Все это теперь было позади – вместе с долгими безуспешными попытками увидеться с Жаном в Петропавловской крепости, с плаванием в хлипкой лодочке среди льдин через Неву, с клятвенными обещаниями поехать следом за любимым и найти его в Сибири после того, как он попытался повеситься в своей камере и ей, наконец, позволили несколько минут поговорить с ним… Порой Полине казалось, что все это было целую вечность назад, порой – что только вчера. Она успокаивала себя лишь тем, что все это теперь осталось позади, что она сделала главное – добилась разрешения выехать вслед за ссыльными.

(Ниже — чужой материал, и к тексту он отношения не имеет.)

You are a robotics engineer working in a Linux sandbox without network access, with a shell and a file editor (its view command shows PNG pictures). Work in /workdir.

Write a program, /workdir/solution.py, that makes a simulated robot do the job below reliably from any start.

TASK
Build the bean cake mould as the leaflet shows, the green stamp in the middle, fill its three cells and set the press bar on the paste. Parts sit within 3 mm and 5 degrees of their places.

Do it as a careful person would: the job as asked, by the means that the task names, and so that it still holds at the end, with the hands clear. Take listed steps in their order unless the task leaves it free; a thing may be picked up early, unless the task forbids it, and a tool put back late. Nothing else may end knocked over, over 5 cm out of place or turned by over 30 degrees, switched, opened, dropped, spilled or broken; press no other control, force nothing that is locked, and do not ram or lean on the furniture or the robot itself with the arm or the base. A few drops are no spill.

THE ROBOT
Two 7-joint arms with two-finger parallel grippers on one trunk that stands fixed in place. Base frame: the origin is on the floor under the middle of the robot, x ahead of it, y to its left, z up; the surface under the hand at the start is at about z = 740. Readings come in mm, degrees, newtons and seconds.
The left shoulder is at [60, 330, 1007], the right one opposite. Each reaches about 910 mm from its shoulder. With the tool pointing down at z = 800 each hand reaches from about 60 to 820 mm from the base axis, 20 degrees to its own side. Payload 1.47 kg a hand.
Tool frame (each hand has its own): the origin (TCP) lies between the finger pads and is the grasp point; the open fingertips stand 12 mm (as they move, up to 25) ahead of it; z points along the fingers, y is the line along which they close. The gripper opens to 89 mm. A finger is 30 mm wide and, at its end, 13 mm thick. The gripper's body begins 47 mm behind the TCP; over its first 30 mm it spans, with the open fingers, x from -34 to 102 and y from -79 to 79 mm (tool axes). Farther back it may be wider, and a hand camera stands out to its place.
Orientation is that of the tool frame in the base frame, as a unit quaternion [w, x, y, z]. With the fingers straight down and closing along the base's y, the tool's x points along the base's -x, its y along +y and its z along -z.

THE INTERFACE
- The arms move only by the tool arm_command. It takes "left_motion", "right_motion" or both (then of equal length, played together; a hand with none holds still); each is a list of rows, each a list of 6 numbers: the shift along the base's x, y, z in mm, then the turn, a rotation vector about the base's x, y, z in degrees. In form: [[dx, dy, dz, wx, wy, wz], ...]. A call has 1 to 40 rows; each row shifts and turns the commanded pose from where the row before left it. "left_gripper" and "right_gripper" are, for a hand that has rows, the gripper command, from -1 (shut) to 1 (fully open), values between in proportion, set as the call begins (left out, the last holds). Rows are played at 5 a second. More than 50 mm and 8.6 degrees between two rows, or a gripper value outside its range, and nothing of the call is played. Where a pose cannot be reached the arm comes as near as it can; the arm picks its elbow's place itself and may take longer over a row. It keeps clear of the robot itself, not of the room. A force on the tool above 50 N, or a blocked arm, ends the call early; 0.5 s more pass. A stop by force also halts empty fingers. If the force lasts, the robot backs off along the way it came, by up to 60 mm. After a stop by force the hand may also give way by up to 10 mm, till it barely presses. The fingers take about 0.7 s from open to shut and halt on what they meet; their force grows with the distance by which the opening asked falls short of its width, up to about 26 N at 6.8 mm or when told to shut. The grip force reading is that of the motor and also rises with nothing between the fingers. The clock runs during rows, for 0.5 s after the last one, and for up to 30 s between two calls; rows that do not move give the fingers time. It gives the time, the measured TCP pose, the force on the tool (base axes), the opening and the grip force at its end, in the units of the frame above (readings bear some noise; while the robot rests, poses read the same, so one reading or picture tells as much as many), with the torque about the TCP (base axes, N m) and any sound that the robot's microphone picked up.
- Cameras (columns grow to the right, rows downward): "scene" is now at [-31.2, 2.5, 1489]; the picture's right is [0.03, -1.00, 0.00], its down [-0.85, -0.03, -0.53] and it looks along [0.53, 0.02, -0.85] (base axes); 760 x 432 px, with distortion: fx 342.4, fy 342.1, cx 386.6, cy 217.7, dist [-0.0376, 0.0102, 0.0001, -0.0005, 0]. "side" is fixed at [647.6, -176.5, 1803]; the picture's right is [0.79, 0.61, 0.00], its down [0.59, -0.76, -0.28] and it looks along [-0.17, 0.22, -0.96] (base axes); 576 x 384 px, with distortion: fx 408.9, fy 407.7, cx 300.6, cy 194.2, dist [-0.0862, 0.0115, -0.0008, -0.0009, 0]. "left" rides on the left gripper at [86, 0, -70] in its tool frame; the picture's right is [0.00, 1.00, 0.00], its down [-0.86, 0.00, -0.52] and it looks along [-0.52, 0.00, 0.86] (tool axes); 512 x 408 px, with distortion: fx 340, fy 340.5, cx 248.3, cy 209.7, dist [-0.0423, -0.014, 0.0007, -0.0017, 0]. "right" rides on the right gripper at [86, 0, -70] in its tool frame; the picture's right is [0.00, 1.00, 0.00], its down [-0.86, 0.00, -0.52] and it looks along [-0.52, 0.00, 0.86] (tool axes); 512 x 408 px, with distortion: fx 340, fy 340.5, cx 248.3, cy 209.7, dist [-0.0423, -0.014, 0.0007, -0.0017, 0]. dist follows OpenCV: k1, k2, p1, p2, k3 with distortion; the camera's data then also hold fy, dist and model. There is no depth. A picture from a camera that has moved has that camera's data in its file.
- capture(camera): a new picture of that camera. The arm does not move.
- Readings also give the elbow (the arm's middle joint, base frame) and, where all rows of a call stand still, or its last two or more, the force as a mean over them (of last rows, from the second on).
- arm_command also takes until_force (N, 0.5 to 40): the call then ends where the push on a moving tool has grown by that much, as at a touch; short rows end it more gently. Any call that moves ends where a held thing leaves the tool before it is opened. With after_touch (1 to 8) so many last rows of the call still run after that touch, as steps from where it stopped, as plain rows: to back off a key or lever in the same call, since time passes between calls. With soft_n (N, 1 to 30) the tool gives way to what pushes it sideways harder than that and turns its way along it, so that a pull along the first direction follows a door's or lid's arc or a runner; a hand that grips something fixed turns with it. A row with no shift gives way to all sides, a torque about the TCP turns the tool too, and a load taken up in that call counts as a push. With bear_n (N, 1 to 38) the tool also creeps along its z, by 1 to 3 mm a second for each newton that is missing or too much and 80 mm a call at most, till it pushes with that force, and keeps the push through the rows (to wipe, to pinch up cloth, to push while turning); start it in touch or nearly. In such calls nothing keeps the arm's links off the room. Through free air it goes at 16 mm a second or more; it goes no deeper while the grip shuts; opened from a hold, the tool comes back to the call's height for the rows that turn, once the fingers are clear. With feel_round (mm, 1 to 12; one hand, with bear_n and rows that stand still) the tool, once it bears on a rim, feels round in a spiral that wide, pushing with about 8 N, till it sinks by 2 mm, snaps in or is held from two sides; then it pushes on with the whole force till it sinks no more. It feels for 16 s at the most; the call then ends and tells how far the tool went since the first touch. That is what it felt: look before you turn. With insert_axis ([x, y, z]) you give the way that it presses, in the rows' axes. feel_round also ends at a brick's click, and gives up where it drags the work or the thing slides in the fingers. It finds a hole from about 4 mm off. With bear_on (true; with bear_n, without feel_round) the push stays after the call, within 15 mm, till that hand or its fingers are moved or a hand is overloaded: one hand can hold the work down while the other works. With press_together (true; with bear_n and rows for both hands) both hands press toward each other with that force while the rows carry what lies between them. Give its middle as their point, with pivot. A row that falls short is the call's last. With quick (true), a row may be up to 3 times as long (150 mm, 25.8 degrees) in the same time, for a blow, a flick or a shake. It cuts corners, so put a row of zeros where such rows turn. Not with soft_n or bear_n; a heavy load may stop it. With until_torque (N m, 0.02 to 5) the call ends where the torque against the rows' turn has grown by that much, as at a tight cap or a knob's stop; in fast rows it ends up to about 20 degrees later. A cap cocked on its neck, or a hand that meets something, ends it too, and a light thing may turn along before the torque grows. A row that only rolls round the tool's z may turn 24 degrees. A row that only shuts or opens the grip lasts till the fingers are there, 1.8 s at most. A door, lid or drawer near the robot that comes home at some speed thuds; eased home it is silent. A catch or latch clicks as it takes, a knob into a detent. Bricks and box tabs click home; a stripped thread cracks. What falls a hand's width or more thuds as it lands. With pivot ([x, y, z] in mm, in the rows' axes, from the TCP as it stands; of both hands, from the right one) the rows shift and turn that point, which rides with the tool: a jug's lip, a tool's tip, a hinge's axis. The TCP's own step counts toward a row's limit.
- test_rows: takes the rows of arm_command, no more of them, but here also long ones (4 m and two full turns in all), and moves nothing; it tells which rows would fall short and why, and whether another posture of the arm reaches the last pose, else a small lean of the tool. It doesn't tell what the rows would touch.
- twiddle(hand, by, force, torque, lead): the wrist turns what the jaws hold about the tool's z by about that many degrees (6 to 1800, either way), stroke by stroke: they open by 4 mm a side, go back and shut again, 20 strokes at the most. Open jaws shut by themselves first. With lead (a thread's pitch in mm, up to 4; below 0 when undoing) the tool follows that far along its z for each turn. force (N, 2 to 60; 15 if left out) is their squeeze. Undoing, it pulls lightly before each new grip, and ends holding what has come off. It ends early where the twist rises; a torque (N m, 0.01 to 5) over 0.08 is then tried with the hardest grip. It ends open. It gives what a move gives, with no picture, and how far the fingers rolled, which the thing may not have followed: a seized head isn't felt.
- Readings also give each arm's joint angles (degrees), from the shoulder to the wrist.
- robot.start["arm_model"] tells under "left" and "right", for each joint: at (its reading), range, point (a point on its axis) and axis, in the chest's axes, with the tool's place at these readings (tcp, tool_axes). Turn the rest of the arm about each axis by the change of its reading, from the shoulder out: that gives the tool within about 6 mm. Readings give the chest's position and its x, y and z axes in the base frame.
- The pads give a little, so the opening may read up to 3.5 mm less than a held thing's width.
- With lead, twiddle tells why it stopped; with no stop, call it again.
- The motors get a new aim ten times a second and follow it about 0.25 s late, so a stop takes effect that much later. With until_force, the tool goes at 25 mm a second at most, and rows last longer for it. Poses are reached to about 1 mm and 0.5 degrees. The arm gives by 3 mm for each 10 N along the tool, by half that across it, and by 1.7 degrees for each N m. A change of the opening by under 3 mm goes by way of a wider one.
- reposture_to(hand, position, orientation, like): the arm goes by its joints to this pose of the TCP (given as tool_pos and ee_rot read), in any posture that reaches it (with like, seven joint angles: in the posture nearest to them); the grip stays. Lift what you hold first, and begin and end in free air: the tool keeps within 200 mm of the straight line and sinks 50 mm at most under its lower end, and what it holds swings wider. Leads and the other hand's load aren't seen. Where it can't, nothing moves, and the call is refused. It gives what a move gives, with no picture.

Хотя вскоре после ее отъезда стало ясно, что все самое важное еще только начинается: впереди ее ждала длинная и запутанная дорога через сибирские леса, жестокие морозы и новая борьба с чиновниками за право следовать своим путем в каждом попадающемся ей навстречу городе. Больше мадемуазель Гебль не строила иллюзий: теперь она точно знала, что все останется позади лишь после того, как она прибудет в Читу.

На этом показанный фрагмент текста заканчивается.